More laughter. Something peered at him from behind a tree. Goral twisted in his saddle, but whatever it was, it was gone. Chuckles echoed down like raindrops. Childish laughter slithered up from the roots. Goral heard wood scrape against wood. He caught glimpses of pale flesh or tangled bark, never in the same place twice.
‘Steady, brothers,’ Goral said as he tried to control his restive steed. ‘We are the hunters here. What we have claimed, they cannot take back.’ As he spoke, the laughter ceased. Silence fell.
Then, the crackling. Not of balefire, but like twigs snapping. One of his warriors gestured with his sword. ‘I saw something,’ he gurgled. ‘In that tree.’ Goral looked.
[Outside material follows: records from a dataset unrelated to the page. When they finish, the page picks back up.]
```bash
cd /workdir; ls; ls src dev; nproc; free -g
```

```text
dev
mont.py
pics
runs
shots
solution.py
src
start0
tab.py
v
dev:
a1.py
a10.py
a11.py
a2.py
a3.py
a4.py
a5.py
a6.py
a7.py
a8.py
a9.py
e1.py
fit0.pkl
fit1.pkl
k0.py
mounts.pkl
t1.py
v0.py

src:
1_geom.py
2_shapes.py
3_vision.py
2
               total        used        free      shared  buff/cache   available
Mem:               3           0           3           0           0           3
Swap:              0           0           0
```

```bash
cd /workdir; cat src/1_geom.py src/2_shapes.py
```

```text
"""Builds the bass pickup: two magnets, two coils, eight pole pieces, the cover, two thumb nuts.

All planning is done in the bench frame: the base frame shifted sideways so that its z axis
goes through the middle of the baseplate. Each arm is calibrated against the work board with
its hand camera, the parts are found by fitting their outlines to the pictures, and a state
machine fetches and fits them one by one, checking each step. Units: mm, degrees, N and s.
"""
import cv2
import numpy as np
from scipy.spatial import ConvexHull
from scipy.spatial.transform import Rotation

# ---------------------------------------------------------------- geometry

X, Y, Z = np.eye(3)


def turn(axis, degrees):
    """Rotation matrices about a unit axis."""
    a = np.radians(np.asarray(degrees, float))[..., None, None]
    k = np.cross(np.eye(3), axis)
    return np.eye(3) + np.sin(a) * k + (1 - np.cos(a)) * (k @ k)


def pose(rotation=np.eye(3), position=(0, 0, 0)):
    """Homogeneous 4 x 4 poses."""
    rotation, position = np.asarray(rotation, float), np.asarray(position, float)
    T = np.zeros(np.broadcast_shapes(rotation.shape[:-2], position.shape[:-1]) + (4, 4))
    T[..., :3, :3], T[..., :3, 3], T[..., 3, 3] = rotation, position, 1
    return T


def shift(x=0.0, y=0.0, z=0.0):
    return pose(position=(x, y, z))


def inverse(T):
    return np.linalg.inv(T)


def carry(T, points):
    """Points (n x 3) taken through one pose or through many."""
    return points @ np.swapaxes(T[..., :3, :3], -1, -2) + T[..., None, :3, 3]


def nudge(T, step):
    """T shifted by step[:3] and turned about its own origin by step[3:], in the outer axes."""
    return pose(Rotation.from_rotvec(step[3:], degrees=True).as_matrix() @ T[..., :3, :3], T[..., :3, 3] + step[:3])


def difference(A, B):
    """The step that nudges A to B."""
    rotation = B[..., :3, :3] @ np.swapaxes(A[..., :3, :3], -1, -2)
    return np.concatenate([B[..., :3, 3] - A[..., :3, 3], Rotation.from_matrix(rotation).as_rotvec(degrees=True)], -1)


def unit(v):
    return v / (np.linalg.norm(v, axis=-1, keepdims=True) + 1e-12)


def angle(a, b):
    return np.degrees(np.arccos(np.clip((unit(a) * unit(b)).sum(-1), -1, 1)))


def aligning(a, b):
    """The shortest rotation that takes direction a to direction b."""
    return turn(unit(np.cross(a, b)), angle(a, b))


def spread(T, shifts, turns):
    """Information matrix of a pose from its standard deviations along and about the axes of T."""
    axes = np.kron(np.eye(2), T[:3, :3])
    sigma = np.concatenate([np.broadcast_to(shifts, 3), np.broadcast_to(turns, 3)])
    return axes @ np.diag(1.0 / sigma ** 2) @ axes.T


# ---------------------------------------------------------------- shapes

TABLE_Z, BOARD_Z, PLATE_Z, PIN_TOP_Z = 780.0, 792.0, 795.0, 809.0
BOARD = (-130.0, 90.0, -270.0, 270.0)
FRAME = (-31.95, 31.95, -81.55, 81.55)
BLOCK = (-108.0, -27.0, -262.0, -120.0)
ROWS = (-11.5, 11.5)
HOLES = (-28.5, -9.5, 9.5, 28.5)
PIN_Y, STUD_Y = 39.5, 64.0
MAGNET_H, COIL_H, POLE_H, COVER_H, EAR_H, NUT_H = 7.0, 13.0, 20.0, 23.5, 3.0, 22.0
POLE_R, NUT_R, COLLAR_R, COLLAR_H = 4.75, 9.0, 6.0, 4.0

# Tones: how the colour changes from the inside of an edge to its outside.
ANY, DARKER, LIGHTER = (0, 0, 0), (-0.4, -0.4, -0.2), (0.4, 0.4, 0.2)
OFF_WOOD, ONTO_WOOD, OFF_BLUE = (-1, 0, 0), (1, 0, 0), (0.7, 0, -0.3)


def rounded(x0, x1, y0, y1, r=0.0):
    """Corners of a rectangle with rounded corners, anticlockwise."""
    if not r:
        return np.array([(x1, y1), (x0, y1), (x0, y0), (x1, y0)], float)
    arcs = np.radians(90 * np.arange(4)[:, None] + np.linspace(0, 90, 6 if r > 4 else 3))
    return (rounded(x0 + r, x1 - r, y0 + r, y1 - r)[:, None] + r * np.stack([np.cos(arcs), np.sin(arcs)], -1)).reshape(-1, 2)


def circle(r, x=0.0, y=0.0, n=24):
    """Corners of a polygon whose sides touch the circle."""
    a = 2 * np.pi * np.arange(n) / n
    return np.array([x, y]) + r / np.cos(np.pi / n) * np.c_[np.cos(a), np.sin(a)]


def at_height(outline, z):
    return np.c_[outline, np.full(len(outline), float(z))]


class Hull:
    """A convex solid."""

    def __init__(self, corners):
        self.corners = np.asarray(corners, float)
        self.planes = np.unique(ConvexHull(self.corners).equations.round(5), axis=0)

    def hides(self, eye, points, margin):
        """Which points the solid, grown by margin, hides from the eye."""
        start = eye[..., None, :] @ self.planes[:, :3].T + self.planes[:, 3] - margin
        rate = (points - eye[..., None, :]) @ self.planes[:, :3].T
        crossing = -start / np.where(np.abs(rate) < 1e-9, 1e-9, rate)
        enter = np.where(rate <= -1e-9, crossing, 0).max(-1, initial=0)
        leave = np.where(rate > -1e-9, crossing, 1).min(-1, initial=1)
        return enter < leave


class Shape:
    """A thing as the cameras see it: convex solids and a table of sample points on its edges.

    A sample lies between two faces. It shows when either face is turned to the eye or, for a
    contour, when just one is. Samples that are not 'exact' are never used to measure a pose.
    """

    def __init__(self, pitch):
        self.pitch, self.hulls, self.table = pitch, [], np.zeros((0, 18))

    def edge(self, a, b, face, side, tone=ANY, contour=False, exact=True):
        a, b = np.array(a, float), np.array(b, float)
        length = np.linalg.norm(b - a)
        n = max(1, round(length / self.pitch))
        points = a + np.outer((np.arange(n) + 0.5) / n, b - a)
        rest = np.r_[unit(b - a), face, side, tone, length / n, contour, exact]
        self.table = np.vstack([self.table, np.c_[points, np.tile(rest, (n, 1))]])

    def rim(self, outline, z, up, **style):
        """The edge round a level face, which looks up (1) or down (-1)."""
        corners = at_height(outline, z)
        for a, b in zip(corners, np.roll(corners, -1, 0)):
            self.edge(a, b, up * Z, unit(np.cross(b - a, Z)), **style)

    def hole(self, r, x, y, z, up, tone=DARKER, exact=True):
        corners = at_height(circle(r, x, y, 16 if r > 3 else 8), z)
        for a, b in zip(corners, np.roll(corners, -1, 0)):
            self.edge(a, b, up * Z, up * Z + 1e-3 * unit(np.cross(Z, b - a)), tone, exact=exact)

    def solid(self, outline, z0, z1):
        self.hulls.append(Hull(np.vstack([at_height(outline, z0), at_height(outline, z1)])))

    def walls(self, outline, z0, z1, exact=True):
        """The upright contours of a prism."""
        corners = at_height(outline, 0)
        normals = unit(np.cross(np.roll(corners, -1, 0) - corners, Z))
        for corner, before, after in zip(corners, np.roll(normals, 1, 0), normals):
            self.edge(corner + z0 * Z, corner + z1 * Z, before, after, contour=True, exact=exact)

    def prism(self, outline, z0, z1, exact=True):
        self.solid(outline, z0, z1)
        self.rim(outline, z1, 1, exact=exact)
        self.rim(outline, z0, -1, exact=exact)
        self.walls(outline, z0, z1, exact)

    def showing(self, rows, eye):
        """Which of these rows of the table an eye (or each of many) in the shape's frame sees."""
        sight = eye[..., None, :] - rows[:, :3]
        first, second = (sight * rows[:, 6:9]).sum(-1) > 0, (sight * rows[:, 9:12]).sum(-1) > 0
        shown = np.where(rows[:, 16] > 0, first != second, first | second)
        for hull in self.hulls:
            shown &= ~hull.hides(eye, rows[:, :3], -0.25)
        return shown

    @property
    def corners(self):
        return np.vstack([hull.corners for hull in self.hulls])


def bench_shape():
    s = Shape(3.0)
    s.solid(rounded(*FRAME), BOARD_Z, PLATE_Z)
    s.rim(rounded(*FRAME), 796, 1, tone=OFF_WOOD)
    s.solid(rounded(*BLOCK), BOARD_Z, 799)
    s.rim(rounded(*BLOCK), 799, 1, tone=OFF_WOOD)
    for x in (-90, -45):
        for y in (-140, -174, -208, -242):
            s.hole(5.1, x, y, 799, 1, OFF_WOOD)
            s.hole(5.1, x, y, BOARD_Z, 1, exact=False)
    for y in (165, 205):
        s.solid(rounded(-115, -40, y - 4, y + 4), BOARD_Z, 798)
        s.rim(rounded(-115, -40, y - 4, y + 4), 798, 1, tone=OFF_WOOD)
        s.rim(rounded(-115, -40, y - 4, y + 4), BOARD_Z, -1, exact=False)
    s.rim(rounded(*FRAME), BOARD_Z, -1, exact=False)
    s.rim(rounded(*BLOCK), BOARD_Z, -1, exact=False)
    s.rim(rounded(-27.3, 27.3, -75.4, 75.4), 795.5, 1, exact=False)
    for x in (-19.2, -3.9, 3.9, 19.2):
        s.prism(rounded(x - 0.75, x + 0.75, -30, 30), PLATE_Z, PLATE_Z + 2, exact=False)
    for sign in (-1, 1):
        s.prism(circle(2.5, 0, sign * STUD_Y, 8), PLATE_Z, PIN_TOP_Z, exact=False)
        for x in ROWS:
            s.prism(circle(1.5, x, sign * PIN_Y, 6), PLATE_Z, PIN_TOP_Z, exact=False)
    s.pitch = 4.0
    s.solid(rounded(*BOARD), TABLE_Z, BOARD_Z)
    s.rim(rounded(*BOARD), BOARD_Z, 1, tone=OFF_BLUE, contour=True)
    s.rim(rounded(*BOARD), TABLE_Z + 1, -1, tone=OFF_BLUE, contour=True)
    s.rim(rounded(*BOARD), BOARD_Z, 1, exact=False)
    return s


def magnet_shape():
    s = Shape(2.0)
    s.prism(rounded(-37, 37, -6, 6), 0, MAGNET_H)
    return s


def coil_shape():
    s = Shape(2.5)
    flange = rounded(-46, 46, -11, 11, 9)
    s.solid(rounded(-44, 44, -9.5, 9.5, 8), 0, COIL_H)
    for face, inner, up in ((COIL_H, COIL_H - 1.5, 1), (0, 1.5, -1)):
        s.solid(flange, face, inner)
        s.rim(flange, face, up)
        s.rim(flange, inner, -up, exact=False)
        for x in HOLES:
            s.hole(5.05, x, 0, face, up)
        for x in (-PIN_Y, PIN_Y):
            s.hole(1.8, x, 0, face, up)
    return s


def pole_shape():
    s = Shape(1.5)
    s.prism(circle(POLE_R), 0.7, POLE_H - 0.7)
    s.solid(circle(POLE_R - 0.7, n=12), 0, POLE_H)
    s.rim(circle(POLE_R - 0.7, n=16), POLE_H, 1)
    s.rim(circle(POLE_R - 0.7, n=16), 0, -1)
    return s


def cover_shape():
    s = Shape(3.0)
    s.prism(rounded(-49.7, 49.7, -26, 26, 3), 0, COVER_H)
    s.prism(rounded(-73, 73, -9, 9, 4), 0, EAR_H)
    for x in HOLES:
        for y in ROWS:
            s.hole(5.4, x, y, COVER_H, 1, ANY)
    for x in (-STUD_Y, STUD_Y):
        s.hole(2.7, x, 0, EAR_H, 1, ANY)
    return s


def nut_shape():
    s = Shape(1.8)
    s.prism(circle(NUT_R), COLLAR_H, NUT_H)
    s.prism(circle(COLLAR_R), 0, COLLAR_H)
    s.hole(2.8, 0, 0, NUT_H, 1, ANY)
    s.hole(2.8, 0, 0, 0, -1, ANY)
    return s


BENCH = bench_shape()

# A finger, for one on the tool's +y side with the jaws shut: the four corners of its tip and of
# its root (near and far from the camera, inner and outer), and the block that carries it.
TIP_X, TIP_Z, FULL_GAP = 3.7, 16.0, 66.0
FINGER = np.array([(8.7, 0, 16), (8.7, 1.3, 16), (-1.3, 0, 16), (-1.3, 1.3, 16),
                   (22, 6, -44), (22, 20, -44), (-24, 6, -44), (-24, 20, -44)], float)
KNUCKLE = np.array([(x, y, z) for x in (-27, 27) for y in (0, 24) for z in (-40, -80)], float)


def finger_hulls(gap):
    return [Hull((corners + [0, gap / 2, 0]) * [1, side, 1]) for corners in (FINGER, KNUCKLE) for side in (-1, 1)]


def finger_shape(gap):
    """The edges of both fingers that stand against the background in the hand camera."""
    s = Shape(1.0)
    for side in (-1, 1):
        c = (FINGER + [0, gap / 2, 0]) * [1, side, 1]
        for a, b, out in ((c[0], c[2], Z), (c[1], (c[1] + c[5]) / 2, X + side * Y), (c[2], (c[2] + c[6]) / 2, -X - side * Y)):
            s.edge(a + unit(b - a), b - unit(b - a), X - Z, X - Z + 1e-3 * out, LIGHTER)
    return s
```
The tree was a stunted thing, sheared in half by some long-ago axe stroke. In the flickering glare of the fallen torches, he could make out something moving. Many somethings.
Then, cackling, shrieking, they spilled out of the cloven tree, crooked bark-talons reaching. Pest-swollen flesh popped and tore as they swarmed over Goral’s warriors, biting and clawing. They moved quickly, like dead leaves caught in a cold wind. A Rotbringer stumbled, clutching at his torn throat. Another was yanked upwards, into the shadowy canopy, legs kicking. More of them descended on his knights, knocking them from their horses. Armour buckled and split as blows rained down. Shields splintered and shivered apart. Axes and swords were yanked from hands, or left embedded in trees. Bellowing warriors were mobbed by dozens of spirits and dragged away. Chaos hounds were pulled howling beneath the roots by unseen claws.
The blessings of Nurgle granted strength and durability, but those gifts were useless here. Cyclones of stabbing bark talons and gnashing fangs tore even the most doughty Rotbringer to bloody strips. ‘Back, fall back,’ Goral roared. He lashed out with his axe, removing a groping claw. ‘Leave me,’ he snarled as the cackling tree spirits crowded around Blighthoof. They had the faces of aged children, stretched taut across bones of root and vine. Teeth like splinters tore at his legs and Blighthoof’s neck. The horse-thing shrilled in agony and reared, lashing out with its hooves even as Goral swept his axe out, hacking at them savagely. The tree spirits retreated, but only for a moment.
Laughing, they scuttled across the trees and over the roots like insects, pursuing his remaining warriors as they retreated. Goral hauled on Blighthoof’s reins, turning his steed about. ‘Fall back to the heartstones,’ he bellowed. He couldn’t say whether any of the others heard him. He bisected a chittering spirit with Lifebiter and then turned Blighthoof away. He raced through the forest, and the tree spirits followed him, swooping and surging out of the dark. He fended them off with wild blows from his axe. Toying with me, he thought, as he bent low over Blighthoof’s neck.
He had heard stories about the malevolent spirits which lurked in the shadows of the forests. Things which were of the tree spirits, but apart from them. Twisted things, more savage and cruel than any daemon, for they were bound by no god’s will. Old things, blighted, embittered and monstrous. If these creatures infested the Writhing Weald, it was no wonder Nurgle desired its taming.
If he could make it back to the stones — shatter them, defile them — they might yet have a chance. The forest would grow weak. Goral looked around, trying to spot the light of the stones. But he saw only darkness, or the brief, bounding motion of a torch swiftly snuffed. He wondered whether Uctor was one of those. He’d lost sight of the hound-master in the attack. Goral hoped the warrior was still alive.
As soon as the thought had crossed his mind, he heard Uctor cry out, in pain or perhaps in challenge. Goral twisted Blighthoof about, pursuing the sound, and the horse-thing brayed in protest. ‘Uctor! Hold on my friend — I am coming,’ he shouted. If anyone could find their way back to the stones, it was Uctor.
‘This way my lord,’ Uctor’s voice called out, and Goral saw a spark of light. ‘Hurry! This way…’ Goral pointed Blighthoof towards the flickering of the hound-master’s torch. When he reached its light, he saw the torch on the ground, and Uctor standing just out of sight, gesturing to him. What was the fool doing? Trying to hide behind a tree? Goral grimaced. Perhaps he was injured.